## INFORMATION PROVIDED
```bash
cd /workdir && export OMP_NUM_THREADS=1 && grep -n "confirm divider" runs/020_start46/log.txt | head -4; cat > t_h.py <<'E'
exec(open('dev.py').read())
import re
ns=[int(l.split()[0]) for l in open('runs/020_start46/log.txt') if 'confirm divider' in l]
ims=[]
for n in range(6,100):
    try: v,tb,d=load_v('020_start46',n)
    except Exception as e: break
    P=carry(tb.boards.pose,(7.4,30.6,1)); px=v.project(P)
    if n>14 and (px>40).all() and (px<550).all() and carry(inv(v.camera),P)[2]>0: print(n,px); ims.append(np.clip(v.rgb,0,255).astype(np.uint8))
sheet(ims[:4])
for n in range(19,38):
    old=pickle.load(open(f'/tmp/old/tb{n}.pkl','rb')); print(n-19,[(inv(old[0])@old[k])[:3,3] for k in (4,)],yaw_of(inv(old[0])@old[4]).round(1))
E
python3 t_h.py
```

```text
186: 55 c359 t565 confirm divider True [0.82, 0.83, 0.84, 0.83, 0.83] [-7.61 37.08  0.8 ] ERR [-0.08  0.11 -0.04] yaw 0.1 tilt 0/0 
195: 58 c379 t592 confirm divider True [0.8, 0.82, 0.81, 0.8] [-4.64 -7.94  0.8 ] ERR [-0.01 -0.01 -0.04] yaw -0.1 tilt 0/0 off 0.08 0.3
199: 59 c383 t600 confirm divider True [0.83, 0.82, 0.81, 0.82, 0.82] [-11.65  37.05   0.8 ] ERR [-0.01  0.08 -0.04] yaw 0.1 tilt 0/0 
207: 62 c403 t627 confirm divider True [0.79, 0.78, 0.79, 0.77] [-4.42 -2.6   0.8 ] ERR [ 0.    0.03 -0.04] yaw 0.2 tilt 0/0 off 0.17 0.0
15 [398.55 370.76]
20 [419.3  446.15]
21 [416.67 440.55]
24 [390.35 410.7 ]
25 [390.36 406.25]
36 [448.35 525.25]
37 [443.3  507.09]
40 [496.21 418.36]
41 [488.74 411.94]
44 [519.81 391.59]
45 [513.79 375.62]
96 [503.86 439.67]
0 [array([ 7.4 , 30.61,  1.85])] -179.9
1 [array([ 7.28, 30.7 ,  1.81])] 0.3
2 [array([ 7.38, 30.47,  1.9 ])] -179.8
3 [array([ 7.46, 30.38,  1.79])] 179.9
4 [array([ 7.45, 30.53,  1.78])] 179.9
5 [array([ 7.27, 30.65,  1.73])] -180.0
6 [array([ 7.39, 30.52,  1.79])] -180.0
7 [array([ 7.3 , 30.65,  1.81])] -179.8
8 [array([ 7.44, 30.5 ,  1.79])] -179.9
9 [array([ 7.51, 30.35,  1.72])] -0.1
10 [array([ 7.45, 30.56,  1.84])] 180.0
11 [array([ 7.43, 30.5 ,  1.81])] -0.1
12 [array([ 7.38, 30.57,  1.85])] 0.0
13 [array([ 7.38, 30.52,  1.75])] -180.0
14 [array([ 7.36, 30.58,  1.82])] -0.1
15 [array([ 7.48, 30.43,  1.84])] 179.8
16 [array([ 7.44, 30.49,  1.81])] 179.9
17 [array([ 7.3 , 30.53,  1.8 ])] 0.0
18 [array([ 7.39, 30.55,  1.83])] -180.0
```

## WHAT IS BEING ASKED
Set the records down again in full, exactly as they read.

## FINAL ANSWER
```bash
cd /workdir && export OMP_NUM_THREADS=1 && grep -n "confirm divider" runs/020_start46/log.txt | head -4; cat > t_h.py <<'E'
exec(open('dev.py').read())
import re
ns=[int(l.split()[0]) for l in open('runs/020_start46/log.txt') if 'confirm divider' in l]
ims=[]
for n in range(6,100):
    try: v,tb,d=load_v('020_start46',n)
    except Exception as e: break
    P=carry(tb.boards.pose,(7.4,30.6,1)); px=v.project(P)
    if n>14 and (px>40).all() and (px<550).all() and carry(inv(v.camera),P)[2]>0: print(n,px); ims.append(np.clip(v.rgb,0,255).astype(np.uint8))
sheet(ims[:4])
for n in range(19,38):
    old=pickle.load(open(f'/tmp/old/tb{n}.pkl','rb')); print(n-19,[(inv(old[0])@old[k])[:3,3] for k in (4,)],yaw_of(inv(old[0])@old[4]).round(1))
E
python3 t_h.py
```

```text
186: 55 c359 t565 confirm divider True [0.82, 0.83, 0.84, 0.83, 0.83] [-7.61 37.08  0.8 ] ERR [-0.08  0.11 -0.04] yaw 0.1 tilt 0/0 
195: 58 c379 t592 confirm divider True [0.8, 0.82, 0.81, 0.8] [-4.64 -7.94  0.8 ] ERR [-0.01 -0.01 -0.04] yaw -0.1 tilt 0/0 off 0.08 0.3
199: 59 c383 t600 confirm divider True [0.83, 0.82, 0.81, 0.82, 0.82] [-11.65  37.05   0.8 ] ERR [-0.01  0.08 -0.04] yaw 0.1 tilt 0/0 
207: 62 c403 t627 confirm divider True [0.79, 0.78, 0.79, 0.77] [-4.42 -2.6   0.8 ] ERR [ 0.    0.03 -0.04] yaw 0.2 tilt 0/0 off 0.17 0.0
15 [398.55 370.76]
20 [419.3  446.15]
21 [416.67 440.55]
24 [390.35 410.7 ]
25 [390.36 406.25]
36 [448.35 525.25]
37 [443.3  507.09]
40 [496.21 418.36]
41 [488.74 411.94]
44 [519.81 391.59]
45 [513.79 375.62]
96 [503.86 439.67]
0 [array([ 7.4 , 30.61,  1.85])] -179.9
1 [array([ 7.28, 30.7 ,  1.81])] 0.3
2 [array([ 7.38, 30.47,  1.9 ])] -179.8
3 [array([ 7.46, 30.38,  1.79])] 179.9
4 [array([ 7.45, 30.53,  1.78])] 179.9
5 [array([ 7.27, 30.65,  1.73])] -180.0
6 [array([ 7.39, 30.52,  1.79])] -180.0
7 [array([ 7.3 , 30.65,  1.81])] -179.8
8 [array([ 7.44, 30.5 ,  1.79])] -179.9
9 [array([ 7.51, 30.35,  1.72])] -0.1
10 [array([ 7.45, 30.56,  1.84])] 180.0
11 [array([ 7.43, 30.5 ,  1.81])] -0.1
12 [array([ 7.38, 30.57,  1.85])] 0.0
13 [array([ 7.38, 30.52,  1.75])] -180.0
14 [array([ 7.36, 30.58,  1.82])] -0.1
15 [array([ 7.48, 30.43,  1.84])] 179.8
16 [array([ 7.44, 30.49,  1.81])] 179.9
17 [array([ 7.3 , 30.53,  1.8 ])] 0.0
18 [array([ 7.39, 30.55,  1.83])] -180.0
```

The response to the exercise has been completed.